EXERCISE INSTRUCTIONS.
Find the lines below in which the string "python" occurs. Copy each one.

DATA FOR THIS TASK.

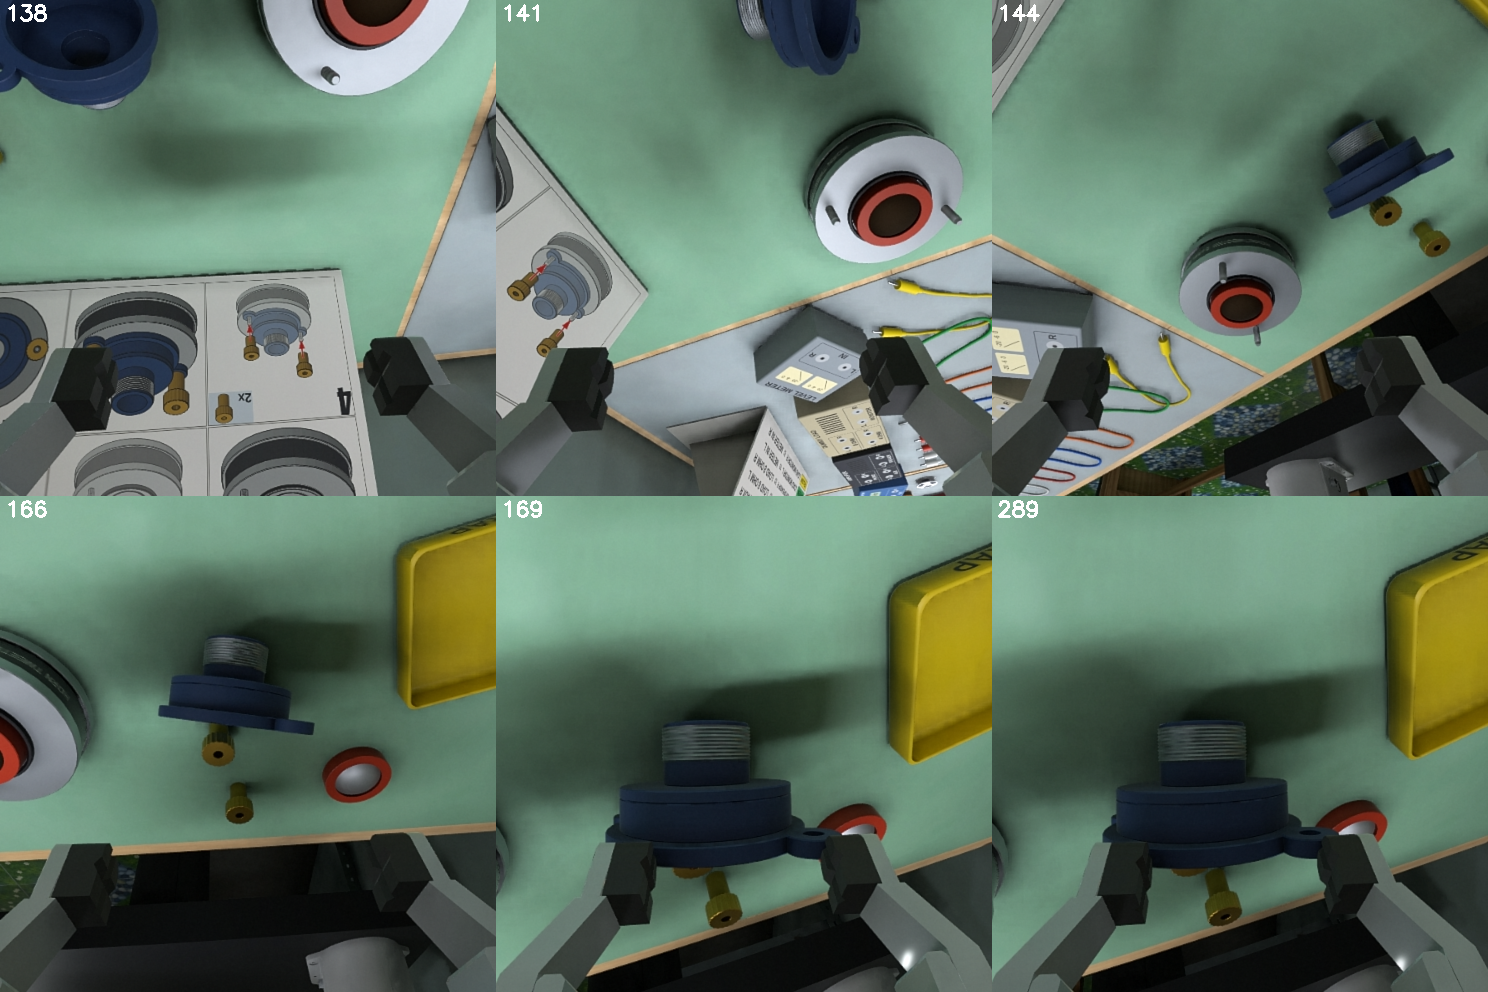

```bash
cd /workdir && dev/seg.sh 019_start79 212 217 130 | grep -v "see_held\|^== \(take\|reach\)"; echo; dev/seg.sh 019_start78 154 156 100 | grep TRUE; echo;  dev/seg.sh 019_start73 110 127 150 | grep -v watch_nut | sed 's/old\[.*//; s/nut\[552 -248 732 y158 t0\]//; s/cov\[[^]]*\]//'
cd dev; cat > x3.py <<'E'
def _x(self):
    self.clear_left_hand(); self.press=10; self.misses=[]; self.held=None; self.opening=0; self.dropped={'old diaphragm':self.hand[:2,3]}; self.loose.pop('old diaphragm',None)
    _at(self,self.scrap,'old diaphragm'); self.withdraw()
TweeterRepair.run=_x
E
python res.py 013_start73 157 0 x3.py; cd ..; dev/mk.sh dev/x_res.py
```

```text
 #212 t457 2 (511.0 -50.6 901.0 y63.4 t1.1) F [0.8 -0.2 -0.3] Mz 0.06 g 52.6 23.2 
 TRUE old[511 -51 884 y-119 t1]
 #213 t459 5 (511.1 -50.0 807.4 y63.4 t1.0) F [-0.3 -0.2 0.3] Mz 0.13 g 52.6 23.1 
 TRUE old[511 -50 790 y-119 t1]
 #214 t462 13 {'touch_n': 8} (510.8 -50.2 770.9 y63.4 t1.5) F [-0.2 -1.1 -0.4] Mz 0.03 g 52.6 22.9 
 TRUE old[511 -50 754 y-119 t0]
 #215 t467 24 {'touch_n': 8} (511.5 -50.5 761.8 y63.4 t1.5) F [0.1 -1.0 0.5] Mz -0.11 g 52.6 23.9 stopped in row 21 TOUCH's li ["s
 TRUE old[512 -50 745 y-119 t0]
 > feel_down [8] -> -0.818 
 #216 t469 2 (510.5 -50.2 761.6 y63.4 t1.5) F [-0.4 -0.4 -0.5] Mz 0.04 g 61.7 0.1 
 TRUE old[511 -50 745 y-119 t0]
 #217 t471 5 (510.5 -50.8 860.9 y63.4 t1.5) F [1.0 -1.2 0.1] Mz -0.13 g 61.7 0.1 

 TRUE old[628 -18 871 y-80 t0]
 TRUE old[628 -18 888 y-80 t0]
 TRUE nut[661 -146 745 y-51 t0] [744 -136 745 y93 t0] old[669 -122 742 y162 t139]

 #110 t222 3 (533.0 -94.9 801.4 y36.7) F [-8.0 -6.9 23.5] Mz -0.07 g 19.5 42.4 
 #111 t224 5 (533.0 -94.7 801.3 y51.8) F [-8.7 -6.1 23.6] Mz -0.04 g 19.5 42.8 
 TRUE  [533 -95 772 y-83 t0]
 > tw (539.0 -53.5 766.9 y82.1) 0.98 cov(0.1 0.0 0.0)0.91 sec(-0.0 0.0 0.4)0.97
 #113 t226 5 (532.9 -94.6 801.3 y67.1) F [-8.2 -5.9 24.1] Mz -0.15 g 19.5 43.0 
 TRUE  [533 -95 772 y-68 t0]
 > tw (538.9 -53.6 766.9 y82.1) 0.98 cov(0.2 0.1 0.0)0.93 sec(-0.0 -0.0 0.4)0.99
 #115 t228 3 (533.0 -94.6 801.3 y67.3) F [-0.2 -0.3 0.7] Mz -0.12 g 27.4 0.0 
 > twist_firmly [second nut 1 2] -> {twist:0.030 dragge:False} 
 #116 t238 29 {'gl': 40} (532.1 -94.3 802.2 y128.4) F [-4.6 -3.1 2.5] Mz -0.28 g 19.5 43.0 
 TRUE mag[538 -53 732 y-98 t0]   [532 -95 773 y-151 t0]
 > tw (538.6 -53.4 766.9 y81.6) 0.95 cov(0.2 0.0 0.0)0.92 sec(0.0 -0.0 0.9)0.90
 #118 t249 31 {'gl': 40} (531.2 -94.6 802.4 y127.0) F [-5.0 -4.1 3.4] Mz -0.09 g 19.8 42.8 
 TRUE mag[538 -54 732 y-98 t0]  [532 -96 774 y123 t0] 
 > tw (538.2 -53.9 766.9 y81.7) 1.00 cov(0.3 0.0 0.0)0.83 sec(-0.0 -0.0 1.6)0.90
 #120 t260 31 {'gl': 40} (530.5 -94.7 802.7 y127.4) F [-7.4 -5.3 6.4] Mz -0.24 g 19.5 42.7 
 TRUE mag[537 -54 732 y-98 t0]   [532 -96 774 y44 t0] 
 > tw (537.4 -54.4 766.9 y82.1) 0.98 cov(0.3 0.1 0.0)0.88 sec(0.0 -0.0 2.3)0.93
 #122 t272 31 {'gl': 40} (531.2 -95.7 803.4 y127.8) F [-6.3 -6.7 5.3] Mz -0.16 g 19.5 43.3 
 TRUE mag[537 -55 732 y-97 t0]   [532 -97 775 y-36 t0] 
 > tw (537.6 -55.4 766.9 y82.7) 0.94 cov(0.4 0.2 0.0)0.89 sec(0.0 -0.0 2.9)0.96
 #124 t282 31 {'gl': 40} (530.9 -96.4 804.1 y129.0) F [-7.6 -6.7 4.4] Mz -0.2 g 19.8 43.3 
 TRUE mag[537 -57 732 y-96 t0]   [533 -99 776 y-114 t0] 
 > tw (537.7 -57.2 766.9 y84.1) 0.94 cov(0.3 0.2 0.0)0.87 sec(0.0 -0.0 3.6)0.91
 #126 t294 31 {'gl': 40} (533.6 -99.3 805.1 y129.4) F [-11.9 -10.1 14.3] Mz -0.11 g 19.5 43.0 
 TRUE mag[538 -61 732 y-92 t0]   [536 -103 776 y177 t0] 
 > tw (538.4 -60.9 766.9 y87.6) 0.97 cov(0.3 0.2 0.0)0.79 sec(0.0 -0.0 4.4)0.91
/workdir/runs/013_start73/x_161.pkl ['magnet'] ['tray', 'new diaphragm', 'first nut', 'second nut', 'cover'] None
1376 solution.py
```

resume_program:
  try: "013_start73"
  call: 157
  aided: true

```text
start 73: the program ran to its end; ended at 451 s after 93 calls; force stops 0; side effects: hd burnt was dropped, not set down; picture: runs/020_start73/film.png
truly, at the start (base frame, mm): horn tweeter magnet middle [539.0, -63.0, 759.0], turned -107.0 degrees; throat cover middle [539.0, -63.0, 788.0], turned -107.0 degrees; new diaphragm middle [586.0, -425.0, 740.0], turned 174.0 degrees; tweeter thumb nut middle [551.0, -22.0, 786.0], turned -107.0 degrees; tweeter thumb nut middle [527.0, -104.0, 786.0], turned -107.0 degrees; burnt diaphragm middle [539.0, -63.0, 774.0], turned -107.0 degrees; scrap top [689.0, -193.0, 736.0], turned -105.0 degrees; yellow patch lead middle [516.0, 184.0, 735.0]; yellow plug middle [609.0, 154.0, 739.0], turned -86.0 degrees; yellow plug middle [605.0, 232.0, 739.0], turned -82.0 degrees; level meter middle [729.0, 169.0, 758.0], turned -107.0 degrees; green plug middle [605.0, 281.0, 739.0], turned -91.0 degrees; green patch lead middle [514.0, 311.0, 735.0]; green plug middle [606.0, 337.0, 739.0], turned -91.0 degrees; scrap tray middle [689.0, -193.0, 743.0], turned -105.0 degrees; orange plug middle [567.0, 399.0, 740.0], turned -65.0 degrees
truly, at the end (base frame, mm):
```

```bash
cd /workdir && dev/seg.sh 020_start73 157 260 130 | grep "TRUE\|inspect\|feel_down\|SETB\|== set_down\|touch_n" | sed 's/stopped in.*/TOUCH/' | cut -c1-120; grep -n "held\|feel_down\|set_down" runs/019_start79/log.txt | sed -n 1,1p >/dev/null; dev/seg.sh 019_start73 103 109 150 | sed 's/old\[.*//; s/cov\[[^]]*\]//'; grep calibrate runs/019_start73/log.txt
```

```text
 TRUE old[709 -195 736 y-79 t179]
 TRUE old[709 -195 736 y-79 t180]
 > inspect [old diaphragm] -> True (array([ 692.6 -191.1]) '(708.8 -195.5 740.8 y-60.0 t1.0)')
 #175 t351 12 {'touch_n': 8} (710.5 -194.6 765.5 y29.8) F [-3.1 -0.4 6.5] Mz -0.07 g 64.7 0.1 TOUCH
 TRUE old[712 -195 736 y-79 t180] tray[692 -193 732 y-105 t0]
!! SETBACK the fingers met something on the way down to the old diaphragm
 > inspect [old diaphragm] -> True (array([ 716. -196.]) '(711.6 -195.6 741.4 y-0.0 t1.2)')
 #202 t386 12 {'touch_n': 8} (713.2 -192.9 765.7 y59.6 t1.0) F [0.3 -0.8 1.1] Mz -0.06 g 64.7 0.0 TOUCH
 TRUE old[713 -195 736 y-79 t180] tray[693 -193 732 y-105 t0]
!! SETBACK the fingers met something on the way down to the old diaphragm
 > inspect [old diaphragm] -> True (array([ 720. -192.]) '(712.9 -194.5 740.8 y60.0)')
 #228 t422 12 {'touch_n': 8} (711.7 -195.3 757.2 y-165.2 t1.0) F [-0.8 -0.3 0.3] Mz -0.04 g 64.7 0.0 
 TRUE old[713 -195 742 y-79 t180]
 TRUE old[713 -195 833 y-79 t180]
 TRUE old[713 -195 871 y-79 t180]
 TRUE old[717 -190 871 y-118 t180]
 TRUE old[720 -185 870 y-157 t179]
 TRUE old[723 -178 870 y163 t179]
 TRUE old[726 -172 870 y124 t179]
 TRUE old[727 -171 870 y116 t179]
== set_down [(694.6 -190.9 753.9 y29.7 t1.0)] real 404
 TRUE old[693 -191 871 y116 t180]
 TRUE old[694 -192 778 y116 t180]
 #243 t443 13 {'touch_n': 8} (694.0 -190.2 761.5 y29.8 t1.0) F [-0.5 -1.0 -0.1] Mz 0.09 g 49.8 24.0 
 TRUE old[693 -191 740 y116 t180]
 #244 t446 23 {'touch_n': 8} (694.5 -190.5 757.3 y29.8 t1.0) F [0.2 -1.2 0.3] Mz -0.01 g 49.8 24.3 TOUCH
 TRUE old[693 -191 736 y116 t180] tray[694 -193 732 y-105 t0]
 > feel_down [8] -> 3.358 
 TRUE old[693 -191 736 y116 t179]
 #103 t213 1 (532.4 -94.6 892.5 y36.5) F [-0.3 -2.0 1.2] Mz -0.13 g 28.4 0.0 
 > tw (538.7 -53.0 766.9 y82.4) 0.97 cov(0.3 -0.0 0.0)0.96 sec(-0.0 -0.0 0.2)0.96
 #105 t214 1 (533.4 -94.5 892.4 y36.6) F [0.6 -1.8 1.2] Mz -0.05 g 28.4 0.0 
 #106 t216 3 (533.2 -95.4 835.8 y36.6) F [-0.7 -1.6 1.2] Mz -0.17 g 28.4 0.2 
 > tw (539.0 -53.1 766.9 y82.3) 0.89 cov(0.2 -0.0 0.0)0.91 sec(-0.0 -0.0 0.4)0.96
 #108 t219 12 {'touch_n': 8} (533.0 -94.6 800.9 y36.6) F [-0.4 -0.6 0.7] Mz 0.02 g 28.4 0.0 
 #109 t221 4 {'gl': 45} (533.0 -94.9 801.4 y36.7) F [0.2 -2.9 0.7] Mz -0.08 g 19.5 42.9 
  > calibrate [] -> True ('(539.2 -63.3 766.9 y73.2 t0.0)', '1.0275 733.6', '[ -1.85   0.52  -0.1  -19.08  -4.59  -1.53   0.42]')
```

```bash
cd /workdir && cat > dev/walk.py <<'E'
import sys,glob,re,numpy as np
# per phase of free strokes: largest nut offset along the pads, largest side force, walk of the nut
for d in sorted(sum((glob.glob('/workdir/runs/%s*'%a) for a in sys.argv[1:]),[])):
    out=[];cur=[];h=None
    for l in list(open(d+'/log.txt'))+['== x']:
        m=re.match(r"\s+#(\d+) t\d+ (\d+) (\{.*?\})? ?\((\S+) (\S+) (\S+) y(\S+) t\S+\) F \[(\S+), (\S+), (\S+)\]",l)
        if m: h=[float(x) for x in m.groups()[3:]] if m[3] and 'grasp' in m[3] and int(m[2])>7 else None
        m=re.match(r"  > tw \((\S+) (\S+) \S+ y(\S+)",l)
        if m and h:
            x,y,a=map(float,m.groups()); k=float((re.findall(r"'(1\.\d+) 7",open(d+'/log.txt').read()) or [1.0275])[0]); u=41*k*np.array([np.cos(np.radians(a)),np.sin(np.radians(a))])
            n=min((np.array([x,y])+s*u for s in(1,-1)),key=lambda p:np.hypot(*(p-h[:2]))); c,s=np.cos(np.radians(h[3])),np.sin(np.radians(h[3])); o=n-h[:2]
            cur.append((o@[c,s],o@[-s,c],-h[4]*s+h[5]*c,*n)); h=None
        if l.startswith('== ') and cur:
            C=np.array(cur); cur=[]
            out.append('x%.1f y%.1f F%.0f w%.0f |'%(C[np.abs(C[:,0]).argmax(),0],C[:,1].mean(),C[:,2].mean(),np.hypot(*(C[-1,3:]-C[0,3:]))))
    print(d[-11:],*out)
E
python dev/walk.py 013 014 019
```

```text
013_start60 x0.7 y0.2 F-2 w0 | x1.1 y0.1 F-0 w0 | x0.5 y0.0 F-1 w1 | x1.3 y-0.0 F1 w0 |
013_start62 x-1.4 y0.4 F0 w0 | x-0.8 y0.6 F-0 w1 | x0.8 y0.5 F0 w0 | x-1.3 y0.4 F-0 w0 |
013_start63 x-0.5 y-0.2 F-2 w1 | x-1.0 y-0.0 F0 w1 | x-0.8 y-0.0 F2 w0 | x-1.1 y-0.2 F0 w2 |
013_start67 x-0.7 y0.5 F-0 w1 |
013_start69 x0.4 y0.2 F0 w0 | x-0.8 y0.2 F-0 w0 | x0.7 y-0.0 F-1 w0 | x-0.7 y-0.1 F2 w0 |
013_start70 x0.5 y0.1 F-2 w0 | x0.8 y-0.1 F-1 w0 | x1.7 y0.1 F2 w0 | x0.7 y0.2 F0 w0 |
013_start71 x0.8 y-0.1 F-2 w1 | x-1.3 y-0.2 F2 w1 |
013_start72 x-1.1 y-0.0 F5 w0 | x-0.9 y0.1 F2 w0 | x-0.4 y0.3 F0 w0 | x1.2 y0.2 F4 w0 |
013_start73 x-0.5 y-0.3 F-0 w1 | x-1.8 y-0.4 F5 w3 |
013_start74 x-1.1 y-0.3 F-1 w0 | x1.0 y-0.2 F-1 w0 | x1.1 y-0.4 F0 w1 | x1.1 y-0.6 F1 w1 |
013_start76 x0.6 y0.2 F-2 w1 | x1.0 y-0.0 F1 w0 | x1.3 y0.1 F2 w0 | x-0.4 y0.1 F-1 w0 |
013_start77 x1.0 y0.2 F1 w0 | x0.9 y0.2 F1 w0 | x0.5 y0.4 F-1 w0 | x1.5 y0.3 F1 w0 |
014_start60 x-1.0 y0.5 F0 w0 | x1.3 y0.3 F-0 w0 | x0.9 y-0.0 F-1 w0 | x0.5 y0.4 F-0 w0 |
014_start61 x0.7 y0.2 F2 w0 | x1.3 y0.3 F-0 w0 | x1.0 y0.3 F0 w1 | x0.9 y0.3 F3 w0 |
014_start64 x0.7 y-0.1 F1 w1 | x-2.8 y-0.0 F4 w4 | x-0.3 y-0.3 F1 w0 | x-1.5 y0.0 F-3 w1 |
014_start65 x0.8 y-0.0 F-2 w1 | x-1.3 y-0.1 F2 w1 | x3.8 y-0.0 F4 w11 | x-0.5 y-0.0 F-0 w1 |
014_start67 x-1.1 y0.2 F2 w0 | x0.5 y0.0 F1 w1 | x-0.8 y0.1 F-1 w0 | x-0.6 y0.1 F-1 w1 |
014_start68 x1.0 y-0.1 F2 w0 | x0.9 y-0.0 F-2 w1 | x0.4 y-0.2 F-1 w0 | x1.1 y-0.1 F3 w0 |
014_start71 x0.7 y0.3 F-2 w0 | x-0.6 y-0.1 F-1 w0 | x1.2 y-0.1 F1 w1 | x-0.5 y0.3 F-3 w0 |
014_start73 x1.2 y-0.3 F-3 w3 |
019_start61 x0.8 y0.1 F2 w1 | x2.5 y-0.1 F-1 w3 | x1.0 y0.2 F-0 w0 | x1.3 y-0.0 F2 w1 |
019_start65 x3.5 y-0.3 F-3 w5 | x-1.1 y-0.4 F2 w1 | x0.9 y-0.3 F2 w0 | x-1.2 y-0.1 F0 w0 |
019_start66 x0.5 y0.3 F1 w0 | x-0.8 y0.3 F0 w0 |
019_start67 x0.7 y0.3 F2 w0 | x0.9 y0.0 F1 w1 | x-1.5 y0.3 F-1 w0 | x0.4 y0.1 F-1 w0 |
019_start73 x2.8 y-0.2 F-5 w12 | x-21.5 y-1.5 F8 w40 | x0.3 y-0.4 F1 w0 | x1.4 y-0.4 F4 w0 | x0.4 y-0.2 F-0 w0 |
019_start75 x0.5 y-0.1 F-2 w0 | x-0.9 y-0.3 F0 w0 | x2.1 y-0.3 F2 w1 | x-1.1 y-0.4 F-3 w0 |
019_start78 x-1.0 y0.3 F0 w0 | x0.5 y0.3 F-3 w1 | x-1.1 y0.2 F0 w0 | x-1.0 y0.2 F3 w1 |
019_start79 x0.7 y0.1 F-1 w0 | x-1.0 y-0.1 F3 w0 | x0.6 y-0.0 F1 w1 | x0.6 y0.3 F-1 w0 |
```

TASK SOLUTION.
python res.py 013_start73 157 0 x3.py; cd ..; dev/mk.sh dev/x_res.py
python dev/walk.py 013 014 019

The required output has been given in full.